Он в изнеможении замолчал. Генрих, стараясь не беспокоить пристальным взглядом, украдкой рассматривал его. Они с Францем не виделись два года. Франц и раньше не отличался ни железным здоровьем, ни физической силой, ни особенной общительностью; худенький, замедленный в движениях, застенчивый человек — таким он был в школе, таким оставался в университете, таким являлся перед студентами и сотрудниками, когда приобрел известность как крупнейший исследователь жизнедеятельности нервных клеток. О нем шутили в дружеском кругу: «Франц потому и занимается синтезом жизни, что ему самому природой отпущено мало жизни».
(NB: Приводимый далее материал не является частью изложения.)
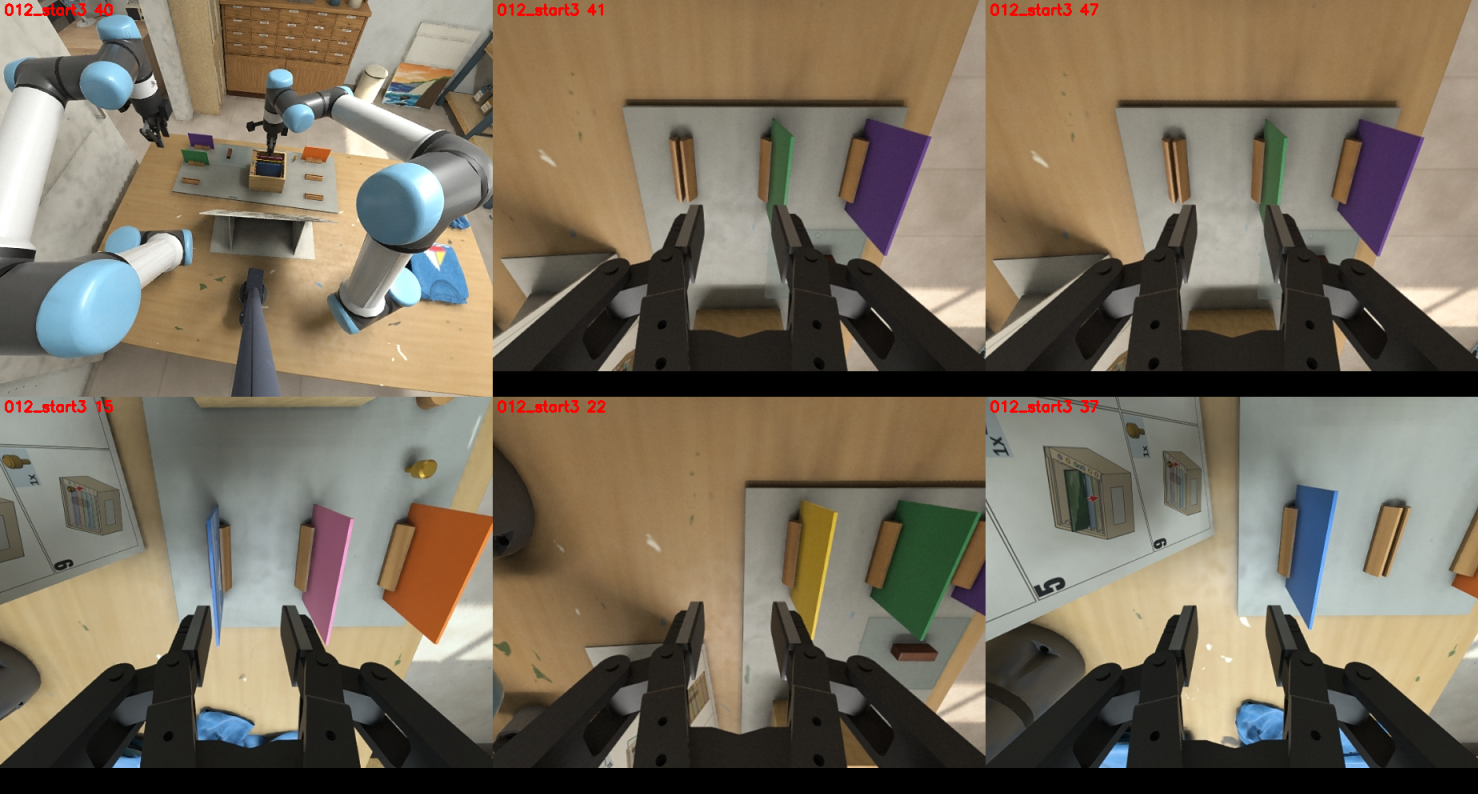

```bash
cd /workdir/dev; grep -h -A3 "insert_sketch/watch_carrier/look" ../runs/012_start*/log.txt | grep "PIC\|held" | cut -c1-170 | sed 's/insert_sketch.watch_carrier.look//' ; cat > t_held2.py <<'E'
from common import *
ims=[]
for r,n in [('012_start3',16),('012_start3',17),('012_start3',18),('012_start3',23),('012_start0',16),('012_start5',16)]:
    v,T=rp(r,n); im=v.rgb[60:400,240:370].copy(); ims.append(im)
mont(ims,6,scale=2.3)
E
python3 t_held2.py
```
За те два года, что Генрих не встречался с ним, Франц прямо-таки зловеще переменился. Если бы кому-нибудь понадобилось продемонстрировать человека, вконец измученного болезнью, Франц отлично бы подошел. Его природная худоба превратилась в ужасающую костлявость, неизменная бледноватость стала мертвенной бледностью, а щеки и лоб так сжались, что как-то и не воспринимались при первом взгляде. Когда больной поворачивался на бок, голова топориком-профилем выставлялась перед грудью. Но болезненно блестящие глаза глядели разумно, это Генрих отметил сразу и с некоторым недоумением: умный взгляд мало вязался с путаной речью.
Франц догадался, с каким чувством Генрих поглядывает на него, и постарался, чтобы слабо наметившаяся на губах улыбка выглядела насмешливой. Он прошептал:
— Да, конечно… Я упустил из виду, что тебе слова мои кажутся бредом. Через несколько минут ты убедишься, что такое впечатление ошибочно. Дай мне немного собраться с силами.